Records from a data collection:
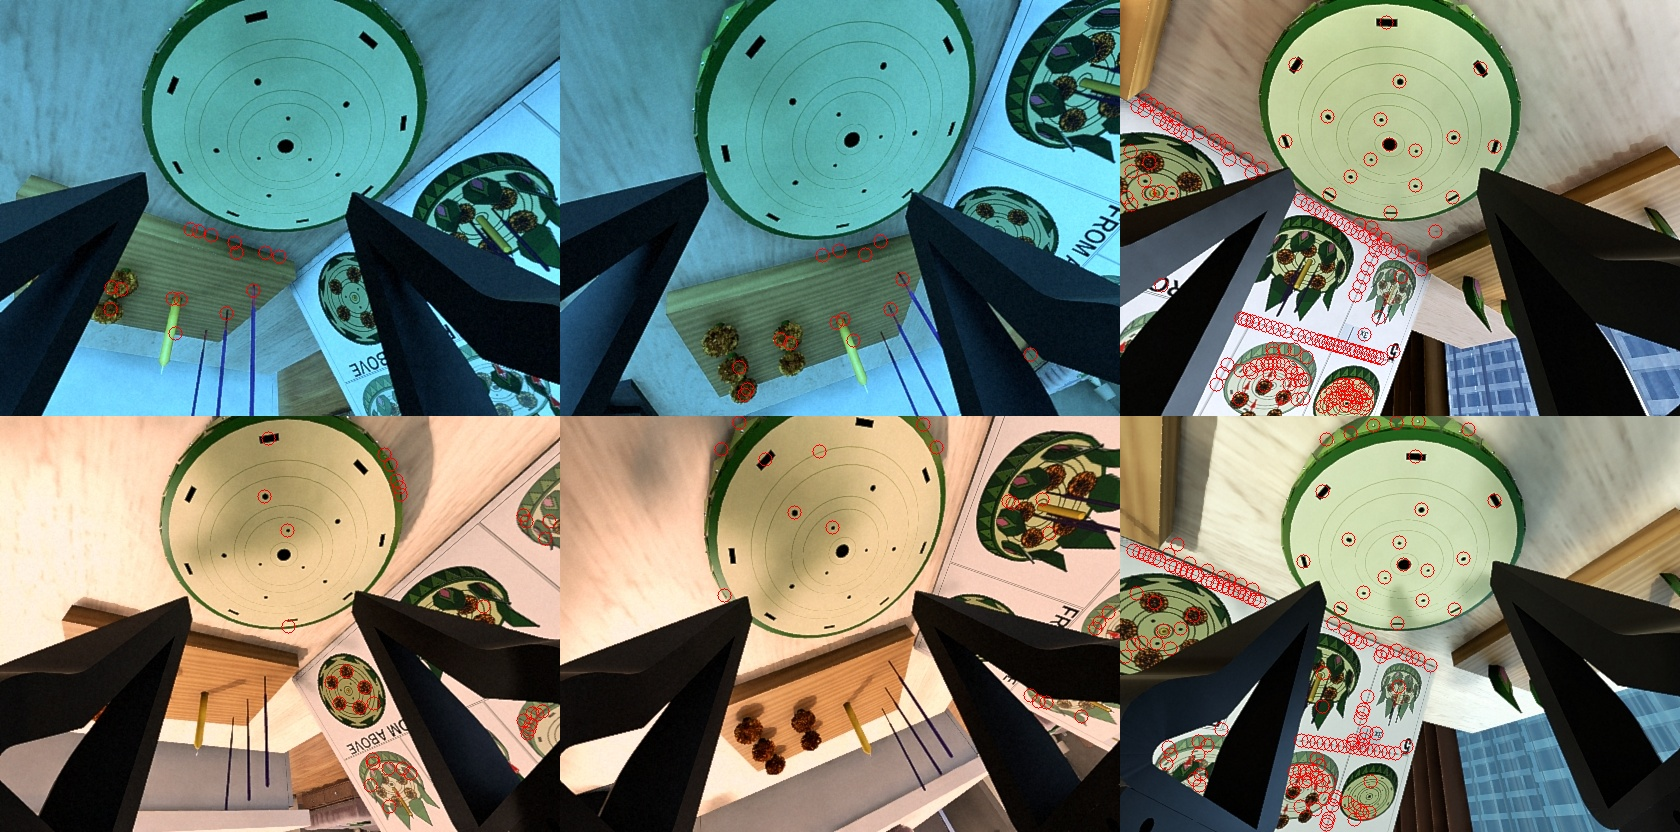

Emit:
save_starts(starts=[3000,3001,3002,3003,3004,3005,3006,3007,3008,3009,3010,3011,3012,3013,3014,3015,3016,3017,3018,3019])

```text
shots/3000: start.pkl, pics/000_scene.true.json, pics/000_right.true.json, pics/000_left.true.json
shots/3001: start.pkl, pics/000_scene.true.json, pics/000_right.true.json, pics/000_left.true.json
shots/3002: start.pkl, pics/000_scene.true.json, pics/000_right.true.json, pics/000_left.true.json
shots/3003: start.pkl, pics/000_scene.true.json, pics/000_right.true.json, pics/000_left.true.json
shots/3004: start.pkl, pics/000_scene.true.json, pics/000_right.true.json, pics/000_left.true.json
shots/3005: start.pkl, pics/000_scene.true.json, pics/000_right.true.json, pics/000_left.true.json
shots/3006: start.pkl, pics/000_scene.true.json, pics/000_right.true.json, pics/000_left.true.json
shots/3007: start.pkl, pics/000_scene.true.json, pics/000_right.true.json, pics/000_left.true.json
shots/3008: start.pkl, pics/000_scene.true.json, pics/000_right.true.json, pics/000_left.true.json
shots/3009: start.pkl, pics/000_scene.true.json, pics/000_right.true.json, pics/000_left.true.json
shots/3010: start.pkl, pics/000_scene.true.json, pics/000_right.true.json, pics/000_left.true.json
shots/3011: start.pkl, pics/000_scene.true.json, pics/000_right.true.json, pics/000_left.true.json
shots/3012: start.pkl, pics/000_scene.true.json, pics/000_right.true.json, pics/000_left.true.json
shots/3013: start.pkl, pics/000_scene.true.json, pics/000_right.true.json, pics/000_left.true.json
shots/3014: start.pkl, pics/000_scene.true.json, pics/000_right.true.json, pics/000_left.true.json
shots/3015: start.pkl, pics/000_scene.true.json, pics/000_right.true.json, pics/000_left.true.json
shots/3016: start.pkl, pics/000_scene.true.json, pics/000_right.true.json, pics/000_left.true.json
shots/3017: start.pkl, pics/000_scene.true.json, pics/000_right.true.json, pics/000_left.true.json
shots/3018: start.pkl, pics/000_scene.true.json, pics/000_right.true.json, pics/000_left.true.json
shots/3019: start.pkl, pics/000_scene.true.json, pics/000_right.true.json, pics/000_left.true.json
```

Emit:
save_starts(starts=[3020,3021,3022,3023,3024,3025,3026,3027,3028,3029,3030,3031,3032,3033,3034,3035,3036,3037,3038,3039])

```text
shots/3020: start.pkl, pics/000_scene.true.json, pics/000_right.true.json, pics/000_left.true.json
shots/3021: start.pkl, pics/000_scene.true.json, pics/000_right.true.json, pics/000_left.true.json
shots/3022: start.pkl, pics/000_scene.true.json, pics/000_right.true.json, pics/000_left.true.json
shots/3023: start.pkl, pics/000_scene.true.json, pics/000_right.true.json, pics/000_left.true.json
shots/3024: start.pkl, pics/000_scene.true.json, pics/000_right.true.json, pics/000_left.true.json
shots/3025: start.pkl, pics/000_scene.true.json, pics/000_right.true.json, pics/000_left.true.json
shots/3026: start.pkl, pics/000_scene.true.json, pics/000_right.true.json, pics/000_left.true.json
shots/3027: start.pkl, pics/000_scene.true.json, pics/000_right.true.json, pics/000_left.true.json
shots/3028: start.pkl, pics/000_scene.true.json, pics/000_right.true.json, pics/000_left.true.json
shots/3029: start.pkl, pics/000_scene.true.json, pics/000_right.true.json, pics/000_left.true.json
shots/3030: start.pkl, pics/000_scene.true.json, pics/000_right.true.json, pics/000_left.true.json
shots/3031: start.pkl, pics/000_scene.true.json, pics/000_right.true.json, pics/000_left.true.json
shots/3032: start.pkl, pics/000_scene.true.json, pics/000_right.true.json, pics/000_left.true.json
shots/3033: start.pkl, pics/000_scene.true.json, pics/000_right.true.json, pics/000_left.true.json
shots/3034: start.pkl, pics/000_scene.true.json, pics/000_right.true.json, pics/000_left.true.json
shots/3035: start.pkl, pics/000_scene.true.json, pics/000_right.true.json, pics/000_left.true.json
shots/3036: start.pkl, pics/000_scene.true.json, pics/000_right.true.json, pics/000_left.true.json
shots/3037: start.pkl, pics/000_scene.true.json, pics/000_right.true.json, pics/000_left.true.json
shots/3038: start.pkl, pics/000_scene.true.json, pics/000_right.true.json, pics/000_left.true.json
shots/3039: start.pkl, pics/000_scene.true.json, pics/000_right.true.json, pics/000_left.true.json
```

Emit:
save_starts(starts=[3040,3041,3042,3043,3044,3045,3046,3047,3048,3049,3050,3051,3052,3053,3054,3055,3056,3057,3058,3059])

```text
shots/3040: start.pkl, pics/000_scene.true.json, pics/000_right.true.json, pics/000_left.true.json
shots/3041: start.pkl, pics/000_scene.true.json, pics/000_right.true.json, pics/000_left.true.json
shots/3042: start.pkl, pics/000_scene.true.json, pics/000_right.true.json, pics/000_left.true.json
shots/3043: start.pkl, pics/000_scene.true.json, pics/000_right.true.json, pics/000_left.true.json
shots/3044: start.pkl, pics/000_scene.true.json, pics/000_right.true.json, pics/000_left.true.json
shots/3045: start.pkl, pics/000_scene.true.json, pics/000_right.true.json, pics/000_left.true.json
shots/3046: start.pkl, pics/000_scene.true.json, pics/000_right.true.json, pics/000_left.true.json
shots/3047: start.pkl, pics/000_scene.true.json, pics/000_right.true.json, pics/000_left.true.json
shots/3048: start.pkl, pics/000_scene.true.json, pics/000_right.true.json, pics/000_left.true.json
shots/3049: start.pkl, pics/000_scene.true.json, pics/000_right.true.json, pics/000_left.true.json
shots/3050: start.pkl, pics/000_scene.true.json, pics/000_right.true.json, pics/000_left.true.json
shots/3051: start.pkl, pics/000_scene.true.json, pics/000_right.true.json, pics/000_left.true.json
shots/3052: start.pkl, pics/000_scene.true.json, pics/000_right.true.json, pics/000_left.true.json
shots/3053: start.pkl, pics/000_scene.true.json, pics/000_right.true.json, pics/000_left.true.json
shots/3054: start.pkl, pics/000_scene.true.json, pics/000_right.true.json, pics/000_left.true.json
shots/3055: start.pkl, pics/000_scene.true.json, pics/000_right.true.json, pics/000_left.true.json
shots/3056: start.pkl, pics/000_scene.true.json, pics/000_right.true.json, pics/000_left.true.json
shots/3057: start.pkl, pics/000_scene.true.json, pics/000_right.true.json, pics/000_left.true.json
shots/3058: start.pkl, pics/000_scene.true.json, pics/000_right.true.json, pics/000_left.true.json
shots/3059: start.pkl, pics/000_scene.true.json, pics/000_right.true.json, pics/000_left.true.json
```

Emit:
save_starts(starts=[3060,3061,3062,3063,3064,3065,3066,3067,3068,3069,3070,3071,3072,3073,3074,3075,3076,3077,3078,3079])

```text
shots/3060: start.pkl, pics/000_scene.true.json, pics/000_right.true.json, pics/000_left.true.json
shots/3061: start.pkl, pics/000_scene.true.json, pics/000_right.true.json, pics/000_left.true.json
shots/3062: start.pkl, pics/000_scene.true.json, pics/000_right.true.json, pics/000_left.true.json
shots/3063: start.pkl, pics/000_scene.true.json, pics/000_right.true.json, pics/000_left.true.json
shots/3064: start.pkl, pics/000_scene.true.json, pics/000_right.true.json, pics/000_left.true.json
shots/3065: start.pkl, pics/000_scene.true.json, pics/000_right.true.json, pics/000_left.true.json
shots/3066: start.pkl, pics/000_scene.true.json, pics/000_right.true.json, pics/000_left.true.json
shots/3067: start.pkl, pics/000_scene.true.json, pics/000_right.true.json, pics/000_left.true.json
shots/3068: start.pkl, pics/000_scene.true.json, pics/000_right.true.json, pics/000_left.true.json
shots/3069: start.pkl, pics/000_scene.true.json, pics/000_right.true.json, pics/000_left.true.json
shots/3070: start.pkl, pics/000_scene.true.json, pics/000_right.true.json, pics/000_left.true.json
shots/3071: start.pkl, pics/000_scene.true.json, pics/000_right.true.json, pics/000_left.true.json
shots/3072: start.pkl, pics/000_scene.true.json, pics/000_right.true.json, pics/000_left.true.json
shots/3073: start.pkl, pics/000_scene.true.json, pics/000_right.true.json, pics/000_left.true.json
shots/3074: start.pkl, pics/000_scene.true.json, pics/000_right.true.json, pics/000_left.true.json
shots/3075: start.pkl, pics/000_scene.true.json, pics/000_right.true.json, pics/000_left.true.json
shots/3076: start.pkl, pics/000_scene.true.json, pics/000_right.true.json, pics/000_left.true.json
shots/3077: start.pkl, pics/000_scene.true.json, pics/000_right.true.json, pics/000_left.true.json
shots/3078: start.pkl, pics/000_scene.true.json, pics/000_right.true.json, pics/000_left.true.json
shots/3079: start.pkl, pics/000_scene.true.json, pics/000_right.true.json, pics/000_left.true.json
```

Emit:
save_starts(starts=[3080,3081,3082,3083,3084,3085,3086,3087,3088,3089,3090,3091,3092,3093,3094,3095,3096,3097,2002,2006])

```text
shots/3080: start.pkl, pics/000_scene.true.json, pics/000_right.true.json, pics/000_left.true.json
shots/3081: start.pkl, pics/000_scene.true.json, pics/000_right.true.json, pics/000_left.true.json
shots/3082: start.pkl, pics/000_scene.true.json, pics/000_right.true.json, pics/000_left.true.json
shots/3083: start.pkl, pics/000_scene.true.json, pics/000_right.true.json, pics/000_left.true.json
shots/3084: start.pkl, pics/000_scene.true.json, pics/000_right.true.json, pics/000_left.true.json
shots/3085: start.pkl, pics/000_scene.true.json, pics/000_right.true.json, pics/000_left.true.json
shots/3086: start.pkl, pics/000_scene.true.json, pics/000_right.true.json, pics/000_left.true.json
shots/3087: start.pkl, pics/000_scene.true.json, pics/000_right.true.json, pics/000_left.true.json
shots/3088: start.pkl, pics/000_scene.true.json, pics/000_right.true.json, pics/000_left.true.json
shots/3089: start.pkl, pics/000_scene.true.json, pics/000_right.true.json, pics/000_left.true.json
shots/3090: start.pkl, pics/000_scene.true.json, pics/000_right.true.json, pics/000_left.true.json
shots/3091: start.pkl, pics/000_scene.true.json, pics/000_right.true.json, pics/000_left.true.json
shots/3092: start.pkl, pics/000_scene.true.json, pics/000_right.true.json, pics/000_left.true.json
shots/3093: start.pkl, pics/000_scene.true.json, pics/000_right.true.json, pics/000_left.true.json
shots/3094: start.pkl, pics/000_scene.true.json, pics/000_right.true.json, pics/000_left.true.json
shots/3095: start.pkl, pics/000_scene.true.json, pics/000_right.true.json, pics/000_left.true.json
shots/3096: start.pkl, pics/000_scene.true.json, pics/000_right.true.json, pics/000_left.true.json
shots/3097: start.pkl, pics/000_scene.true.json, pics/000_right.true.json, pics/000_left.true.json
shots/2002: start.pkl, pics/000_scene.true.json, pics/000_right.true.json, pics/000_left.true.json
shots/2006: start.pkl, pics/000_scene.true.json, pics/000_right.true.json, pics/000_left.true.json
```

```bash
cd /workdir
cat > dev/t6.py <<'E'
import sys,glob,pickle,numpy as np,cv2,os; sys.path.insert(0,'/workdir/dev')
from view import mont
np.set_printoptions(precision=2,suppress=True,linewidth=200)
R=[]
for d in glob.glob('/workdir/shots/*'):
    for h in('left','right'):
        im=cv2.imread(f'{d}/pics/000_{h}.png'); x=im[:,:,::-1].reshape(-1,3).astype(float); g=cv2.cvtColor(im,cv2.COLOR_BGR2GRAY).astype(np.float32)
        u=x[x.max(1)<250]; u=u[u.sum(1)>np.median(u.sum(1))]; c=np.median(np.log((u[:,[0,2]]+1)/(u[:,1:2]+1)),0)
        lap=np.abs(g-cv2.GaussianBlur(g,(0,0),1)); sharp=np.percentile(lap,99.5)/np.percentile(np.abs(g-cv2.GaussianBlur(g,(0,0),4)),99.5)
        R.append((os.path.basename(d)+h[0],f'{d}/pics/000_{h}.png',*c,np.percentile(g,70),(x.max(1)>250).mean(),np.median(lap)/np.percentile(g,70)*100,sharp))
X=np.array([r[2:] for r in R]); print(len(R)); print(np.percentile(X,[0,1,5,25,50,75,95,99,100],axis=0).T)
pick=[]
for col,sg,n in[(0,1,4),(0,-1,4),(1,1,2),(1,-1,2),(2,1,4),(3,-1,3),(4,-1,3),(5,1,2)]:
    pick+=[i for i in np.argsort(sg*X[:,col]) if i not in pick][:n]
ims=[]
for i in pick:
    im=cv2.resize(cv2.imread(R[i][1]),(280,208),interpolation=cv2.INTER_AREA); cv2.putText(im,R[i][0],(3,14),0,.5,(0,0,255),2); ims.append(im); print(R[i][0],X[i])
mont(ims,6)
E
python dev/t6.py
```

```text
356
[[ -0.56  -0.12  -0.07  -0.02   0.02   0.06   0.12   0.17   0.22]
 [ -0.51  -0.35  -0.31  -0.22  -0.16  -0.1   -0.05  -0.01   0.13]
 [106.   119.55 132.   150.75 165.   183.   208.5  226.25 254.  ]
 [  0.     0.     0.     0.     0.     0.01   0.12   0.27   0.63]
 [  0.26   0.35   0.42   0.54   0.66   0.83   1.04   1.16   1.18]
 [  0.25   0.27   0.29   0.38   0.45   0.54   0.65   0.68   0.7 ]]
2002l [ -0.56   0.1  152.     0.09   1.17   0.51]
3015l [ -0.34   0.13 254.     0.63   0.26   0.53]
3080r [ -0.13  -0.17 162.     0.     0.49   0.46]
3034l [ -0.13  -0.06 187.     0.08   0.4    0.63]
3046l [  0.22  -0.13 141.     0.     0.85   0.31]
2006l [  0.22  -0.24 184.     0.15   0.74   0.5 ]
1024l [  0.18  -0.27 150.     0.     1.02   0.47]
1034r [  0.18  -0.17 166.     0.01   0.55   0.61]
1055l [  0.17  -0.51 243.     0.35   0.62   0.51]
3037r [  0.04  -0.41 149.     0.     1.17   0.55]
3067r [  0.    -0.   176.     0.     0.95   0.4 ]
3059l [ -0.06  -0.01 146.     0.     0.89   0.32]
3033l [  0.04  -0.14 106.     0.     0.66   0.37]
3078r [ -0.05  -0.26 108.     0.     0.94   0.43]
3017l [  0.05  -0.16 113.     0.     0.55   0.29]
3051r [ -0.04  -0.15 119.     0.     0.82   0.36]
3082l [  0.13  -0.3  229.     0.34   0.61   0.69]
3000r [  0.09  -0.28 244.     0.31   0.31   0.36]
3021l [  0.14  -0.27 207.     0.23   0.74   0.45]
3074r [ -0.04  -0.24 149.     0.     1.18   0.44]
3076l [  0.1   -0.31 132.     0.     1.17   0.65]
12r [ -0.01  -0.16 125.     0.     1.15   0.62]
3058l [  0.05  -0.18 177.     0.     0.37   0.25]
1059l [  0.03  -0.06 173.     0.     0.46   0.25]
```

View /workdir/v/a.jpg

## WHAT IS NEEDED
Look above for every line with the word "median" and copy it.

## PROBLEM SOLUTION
        u=x[x.max(1)<250]; u=u[u.sum(1)>np.median(u.sum(1))]; c=np.median(np.log((u[:,[0,2]]+1)/(u[:,1:2]+1)),0)
        R.append((os.path.basename(d)+h[0],f'{d}/pics/000_{h}.png',*c,np.percentile(g,70),(x.max(1)>250).mean(),np.median(lap)/np.percentile(g,70)*100,sharp))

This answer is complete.